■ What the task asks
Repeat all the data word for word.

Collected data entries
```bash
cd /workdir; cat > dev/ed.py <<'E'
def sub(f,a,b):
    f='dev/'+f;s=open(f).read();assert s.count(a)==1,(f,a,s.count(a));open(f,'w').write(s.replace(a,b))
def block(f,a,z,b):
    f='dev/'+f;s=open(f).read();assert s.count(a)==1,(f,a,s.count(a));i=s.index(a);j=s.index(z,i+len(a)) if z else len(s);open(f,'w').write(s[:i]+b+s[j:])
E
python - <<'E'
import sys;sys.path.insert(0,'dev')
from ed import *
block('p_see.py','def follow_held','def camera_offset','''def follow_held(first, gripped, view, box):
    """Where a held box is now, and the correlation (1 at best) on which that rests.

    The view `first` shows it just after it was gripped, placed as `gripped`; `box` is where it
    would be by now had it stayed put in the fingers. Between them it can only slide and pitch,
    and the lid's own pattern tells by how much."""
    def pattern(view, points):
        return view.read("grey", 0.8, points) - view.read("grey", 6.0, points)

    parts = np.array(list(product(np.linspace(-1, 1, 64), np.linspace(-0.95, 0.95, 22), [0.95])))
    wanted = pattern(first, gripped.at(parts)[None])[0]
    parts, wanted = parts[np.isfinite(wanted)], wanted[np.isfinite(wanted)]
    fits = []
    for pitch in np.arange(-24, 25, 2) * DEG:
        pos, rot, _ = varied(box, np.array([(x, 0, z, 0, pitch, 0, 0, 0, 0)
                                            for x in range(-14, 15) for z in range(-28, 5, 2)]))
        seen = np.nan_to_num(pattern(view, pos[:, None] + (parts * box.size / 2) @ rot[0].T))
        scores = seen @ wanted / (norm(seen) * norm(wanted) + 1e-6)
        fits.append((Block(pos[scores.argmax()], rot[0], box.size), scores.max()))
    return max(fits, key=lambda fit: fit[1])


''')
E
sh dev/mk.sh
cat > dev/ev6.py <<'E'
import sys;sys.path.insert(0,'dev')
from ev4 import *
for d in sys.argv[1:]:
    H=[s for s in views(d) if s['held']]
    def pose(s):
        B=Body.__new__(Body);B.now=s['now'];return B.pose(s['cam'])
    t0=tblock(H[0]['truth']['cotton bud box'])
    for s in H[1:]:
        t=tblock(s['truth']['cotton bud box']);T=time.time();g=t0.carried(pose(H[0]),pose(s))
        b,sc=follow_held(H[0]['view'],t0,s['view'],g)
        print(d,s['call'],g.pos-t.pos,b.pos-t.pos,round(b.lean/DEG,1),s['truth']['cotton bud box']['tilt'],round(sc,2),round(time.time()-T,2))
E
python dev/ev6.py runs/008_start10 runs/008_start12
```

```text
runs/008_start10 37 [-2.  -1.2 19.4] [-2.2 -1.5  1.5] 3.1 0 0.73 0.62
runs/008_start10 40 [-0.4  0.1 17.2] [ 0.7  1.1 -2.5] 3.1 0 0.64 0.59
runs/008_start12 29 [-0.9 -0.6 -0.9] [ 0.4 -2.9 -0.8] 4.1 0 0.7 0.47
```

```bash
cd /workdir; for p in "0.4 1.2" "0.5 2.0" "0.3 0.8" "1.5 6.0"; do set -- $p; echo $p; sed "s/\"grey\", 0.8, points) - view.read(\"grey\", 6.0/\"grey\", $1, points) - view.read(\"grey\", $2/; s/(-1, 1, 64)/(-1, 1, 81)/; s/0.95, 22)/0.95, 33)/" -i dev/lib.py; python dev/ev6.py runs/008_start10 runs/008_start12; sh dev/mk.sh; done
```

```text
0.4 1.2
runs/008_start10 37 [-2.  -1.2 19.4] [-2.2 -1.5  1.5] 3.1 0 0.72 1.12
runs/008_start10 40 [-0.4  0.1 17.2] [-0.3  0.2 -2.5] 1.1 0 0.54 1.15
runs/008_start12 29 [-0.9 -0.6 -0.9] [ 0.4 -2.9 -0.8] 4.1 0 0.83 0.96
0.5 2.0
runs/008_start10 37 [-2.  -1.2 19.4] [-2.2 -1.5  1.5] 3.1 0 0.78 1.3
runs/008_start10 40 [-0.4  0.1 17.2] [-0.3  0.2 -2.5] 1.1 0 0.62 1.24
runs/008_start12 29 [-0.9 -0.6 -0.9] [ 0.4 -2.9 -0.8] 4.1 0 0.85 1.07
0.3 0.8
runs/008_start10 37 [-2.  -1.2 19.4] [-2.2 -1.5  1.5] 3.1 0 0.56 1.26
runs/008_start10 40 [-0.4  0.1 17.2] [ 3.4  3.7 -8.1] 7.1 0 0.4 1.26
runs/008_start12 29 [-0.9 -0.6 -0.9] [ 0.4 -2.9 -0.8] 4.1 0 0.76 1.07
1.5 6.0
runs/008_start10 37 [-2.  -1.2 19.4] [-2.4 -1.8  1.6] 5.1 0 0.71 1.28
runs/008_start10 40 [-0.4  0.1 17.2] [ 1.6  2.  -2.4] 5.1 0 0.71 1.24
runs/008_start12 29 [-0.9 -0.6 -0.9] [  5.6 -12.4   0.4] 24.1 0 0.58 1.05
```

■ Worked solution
```bash
cd /workdir; cat > dev/ed.py <<'E'
def sub(f,a,b):
    f='dev/'+f;s=open(f).read();assert s.count(a)==1,(f,a,s.count(a));open(f,'w').write(s.replace(a,b))
def block(f,a,z,b):
    f='dev/'+f;s=open(f).read();assert s.count(a)==1,(f,a,s.count(a));i=s.index(a);j=s.index(z,i+len(a)) if z else len(s);open(f,'w').write(s[:i]+b+s[j:])
E
python - <<'E'
import sys;sys.path.insert(0,'dev')
from ed import *
block('p_see.py','def follow_held','def camera_offset','''def follow_held(first, gripped, view, box):
    """Where a held box is now, and the correlation (1 at best) on which that rests.

    The view `first` shows it just after it was gripped, placed as `gripped`; `box` is where it
    would be by now had it stayed put in the fingers. Between them it can only slide and pitch,
    and the lid's own pattern tells by how much."""
    def pattern(view, points):
        return view.read("grey", 0.8, points) - view.read("grey", 6.0, points)

    parts = np.array(list(product(np.linspace(-1, 1, 64), np.linspace(-0.95, 0.95, 22), [0.95])))
    wanted = pattern(first, gripped.at(parts)[None])[0]
    parts, wanted = parts[np.isfinite(wanted)], wanted[np.isfinite(wanted)]
    fits = []
    for pitch in np.arange(-24, 25, 2) * DEG:
        pos, rot, _ = varied(box, np.array([(x, 0, z, 0, pitch, 0, 0, 0, 0)
                                            for x in range(-14, 15) for z in range(-28, 5, 2)]))
        seen = np.nan_to_num(pattern(view, pos[:, None] + (parts * box.size / 2) @ rot[0].T))
        scores = seen @ wanted / (norm(seen) * norm(wanted) + 1e-6)
        fits.append((Block(pos[scores.argmax()], rot[0], box.size), scores.max()))
    return max(fits, key=lambda fit: fit[1])


''')
E
sh dev/mk.sh
cat > dev/ev6.py <<'E'
import sys;sys.path.insert(0,'dev')
from ev4 import *
for d in sys.argv[1:]:
    H=[s for s in views(d) if s['held']]
    def pose(s):
        B=Body.__new__(Body);B.now=s['now'];return B.pose(s['cam'])
    t0=tblock(H[0]['truth']['cotton bud box'])
    for s in H[1:]:
        t=tblock(s['truth']['cotton bud box']);T=time.time();g=t0.carried(pose(H[0]),pose(s))
        b,sc=follow_held(H[0]['view'],t0,s['view'],g)
        print(d,s['call'],g.pos-t.pos,b.pos-t.pos,round(b.lean/DEG,1),s['truth']['cotton bud box']['tilt'],round(sc,2),round(time.time()-T,2))
E
python dev/ev6.py runs/008_start10 runs/008_start12
```

```text
runs/008_start10 37 [-2.  -1.2 19.4] [-2.2 -1.5  1.5] 3.1 0 0.73 0.62
runs/008_start10 40 [-0.4  0.1 17.2] [ 0.7  1.1 -2.5] 3.1 0 0.64 0.59
runs/008_start12 29 [-0.9 -0.6 -0.9] [ 0.4 -2.9 -0.8] 4.1 0 0.7 0.47
```

```bash
cd /workdir; for p in "0.4 1.2" "0.5 2.0" "0.3 0.8" "1.5 6.0"; do set -- $p; echo $p; sed "s/\"grey\", 0.8, points) - view.read(\"grey\", 6.0/\"grey\", $1, points) - view.read(\"grey\", $2/; s/(-1, 1, 64)/(-1, 1, 81)/; s/0.95, 22)/0.95, 33)/" -i dev/lib.py; python dev/ev6.py runs/008_start10 runs/008_start12; sh dev/mk.sh; done
```

```text
0.4 1.2
runs/008_start10 37 [-2.  -1.2 19.4] [-2.2 -1.5  1.5] 3.1 0 0.72 1.12
runs/008_start10 40 [-0.4  0.1 17.2] [-0.3  0.2 -2.5] 1.1 0 0.54 1.15
runs/008_start12 29 [-0.9 -0.6 -0.9] [ 0.4 -2.9 -0.8] 4.1 0 0.83 0.96
0.5 2.0
runs/008_start10 37 [-2.  -1.2 19.4] [-2.2 -1.5  1.5] 3.1 0 0.78 1.3
runs/008_start10 40 [-0.4  0.1 17.2] [-0.3  0.2 -2.5] 1.1 0 0.62 1.24
runs/008_start12 29 [-0.9 -0.6 -0.9] [ 0.4 -2.9 -0.8] 4.1 0 0.85 1.07
0.3 0.8
runs/008_start10 37 [-2.  -1.2 19.4] [-2.2 -1.5  1.5] 3.1 0 0.56 1.26
runs/008_start10 40 [-0.4  0.1 17.2] [ 3.4  3.7 -8.1] 7.1 0 0.4 1.26
runs/008_start12 29 [-0.9 -0.6 -0.9] [ 0.4 -2.9 -0.8] 4.1 0 0.76 1.07
1.5 6.0
runs/008_start10 37 [-2.  -1.2 19.4] [-2.4 -1.8  1.6] 5.1 0 0.71 1.28
runs/008_start10 40 [-0.4  0.1 17.2] [ 1.6  2.  -2.4] 5.1 0 0.71 1.24
runs/008_start12 29 [-0.9 -0.6 -0.9] [  5.6 -12.4   0.4] 24.1 0 0.58 1.05
```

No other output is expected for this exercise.